Home » London Theatre Reviews » My First Time was in a Car Park is ‘a fascinating and engaging show’

My First Time was in a Car Park is ‘a fascinating and engaging show’

Mira (Molly-Rose Treves) begins with the show’s title, before telling the audience that her ‘first time’ was with a teacher. That is not to say she had relations as an adult with someone who happened to be in the teaching profession. She was fourteen years of age at the time and the man who entered her was eventually prosecuted and sent down. This, quite reasonably, repulses her every time she recalls the assault, and I would be surprised if anyone in the audience didn’t react negatively themselves.
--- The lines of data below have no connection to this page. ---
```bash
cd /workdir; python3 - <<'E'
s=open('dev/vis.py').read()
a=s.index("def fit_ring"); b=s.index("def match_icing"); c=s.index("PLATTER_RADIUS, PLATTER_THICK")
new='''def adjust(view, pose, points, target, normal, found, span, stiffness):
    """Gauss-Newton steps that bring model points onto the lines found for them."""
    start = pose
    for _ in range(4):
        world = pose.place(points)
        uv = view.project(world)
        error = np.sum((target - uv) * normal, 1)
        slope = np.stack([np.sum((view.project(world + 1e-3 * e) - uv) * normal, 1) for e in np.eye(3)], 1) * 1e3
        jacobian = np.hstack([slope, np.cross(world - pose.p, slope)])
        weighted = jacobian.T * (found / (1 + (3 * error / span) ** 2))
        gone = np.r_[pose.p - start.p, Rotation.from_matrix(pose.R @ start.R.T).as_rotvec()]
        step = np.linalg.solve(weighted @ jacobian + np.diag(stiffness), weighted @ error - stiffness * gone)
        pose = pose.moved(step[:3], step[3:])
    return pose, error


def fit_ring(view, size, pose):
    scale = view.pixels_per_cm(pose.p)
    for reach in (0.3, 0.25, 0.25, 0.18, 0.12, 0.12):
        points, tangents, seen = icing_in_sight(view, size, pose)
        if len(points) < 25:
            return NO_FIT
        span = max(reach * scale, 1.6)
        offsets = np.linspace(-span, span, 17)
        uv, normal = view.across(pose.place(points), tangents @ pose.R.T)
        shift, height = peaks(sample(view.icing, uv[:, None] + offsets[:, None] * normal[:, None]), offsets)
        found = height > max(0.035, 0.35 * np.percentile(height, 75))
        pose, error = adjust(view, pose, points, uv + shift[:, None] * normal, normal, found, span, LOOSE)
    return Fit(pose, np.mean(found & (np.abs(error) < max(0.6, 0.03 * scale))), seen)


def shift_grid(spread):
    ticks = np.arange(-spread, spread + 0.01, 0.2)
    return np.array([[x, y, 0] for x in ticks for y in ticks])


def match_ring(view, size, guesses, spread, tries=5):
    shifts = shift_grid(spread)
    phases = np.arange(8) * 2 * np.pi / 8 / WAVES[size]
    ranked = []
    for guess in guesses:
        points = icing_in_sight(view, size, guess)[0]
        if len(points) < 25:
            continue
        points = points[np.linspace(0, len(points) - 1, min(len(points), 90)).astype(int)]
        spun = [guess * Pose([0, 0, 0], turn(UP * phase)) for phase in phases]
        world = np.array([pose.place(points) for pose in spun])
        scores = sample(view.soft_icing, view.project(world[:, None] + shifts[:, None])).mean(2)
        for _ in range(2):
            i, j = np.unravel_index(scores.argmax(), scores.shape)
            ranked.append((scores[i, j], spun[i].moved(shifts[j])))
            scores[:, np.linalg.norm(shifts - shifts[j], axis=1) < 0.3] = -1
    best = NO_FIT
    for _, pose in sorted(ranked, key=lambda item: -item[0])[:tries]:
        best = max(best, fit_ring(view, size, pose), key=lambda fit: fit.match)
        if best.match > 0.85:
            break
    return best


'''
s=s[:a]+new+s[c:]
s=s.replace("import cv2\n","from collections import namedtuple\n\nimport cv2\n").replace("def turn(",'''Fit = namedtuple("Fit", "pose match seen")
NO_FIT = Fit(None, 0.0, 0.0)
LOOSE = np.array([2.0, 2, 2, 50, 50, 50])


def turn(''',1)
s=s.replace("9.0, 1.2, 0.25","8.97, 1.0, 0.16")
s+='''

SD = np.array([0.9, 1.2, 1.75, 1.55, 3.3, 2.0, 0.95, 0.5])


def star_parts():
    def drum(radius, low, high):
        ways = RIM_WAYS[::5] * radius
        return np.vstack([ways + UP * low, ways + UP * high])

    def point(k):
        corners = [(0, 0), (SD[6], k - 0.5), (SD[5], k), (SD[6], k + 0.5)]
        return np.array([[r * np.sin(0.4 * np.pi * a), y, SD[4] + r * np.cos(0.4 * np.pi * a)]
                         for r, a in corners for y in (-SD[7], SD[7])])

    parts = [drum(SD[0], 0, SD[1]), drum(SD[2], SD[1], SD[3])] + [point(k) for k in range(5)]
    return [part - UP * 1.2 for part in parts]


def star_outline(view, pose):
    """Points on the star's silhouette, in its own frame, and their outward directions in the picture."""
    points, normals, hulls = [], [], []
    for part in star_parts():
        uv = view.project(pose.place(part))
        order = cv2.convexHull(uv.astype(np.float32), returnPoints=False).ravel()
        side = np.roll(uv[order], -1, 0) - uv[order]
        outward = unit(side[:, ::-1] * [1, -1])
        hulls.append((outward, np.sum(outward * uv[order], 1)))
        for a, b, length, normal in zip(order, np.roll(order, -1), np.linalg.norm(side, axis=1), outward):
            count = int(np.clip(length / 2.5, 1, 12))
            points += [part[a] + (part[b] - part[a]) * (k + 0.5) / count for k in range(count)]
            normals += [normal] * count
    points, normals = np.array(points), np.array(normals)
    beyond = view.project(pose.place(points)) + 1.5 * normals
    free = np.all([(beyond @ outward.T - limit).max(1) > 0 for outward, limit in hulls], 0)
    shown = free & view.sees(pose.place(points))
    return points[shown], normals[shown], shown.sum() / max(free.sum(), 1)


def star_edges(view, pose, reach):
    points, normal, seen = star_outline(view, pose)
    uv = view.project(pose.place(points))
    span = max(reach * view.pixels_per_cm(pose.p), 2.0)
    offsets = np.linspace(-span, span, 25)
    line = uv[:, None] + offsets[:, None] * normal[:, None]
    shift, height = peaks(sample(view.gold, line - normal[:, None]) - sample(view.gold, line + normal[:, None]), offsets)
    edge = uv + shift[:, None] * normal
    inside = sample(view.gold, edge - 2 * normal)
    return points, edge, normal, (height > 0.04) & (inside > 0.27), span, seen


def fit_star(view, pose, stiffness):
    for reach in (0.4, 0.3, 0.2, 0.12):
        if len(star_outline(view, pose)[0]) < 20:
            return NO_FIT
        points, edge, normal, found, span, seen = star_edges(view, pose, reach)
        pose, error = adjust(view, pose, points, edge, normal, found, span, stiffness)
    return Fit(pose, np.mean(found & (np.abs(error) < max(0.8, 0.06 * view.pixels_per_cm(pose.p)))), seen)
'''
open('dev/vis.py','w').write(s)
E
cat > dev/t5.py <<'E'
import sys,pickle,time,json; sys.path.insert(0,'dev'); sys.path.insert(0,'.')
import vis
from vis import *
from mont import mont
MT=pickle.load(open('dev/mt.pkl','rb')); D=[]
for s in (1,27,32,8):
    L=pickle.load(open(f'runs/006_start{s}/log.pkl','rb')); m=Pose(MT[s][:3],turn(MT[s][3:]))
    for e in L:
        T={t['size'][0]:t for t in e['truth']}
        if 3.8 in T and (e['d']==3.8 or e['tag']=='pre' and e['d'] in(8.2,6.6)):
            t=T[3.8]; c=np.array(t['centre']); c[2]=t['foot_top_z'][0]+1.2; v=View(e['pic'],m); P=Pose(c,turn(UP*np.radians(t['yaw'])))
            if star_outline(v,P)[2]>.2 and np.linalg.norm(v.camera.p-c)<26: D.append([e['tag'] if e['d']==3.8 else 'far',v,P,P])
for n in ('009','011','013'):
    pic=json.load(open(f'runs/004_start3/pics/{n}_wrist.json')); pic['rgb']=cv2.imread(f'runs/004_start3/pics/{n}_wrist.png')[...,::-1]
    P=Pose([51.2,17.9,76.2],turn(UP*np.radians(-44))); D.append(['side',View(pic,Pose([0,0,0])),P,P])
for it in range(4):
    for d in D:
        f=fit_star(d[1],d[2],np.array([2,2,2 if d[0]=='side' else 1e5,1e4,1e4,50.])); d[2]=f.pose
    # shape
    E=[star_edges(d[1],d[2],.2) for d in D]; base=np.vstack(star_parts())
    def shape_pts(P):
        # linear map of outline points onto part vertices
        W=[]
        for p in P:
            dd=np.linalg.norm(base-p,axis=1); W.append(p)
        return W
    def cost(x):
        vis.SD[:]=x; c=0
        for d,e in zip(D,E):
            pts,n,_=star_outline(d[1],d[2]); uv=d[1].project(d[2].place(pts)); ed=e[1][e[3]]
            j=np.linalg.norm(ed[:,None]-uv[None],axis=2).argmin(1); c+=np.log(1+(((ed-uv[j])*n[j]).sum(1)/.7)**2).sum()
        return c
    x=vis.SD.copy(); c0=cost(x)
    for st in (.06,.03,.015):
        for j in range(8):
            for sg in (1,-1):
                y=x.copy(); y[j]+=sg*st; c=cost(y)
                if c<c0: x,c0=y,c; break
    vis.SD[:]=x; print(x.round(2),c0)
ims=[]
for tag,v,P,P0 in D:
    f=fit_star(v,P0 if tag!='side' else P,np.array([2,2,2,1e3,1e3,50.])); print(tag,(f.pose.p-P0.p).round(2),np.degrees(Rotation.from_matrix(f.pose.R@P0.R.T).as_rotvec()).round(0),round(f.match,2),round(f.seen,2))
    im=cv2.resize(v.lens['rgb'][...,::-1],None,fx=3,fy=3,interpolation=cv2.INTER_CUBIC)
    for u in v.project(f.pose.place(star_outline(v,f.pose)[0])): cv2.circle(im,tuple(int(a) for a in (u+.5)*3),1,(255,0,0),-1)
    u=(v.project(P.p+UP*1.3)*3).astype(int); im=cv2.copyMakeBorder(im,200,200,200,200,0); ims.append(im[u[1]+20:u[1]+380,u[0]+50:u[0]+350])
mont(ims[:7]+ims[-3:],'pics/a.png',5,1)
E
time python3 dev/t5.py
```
My First Time Was In A Car Park.
My First Time Was In A Car Park.

This could easily have been a story with a focus on other people’s reactions to what happened, or the pedestrian pace with which the wheels of justice turn. There are hints of the former and nothing of the latter, with the focus instead on Mira’s internal thought processes and what is ultimately a struggle to fully get over what happened, even if superficially everything seems, give or take, okay, and she’s getting on with life. There are no therapy sessions – group or individual – to speak of, for instance, and none of the ‘woe is me’ stuff or tugging at the heartstrings in the name of sympathy.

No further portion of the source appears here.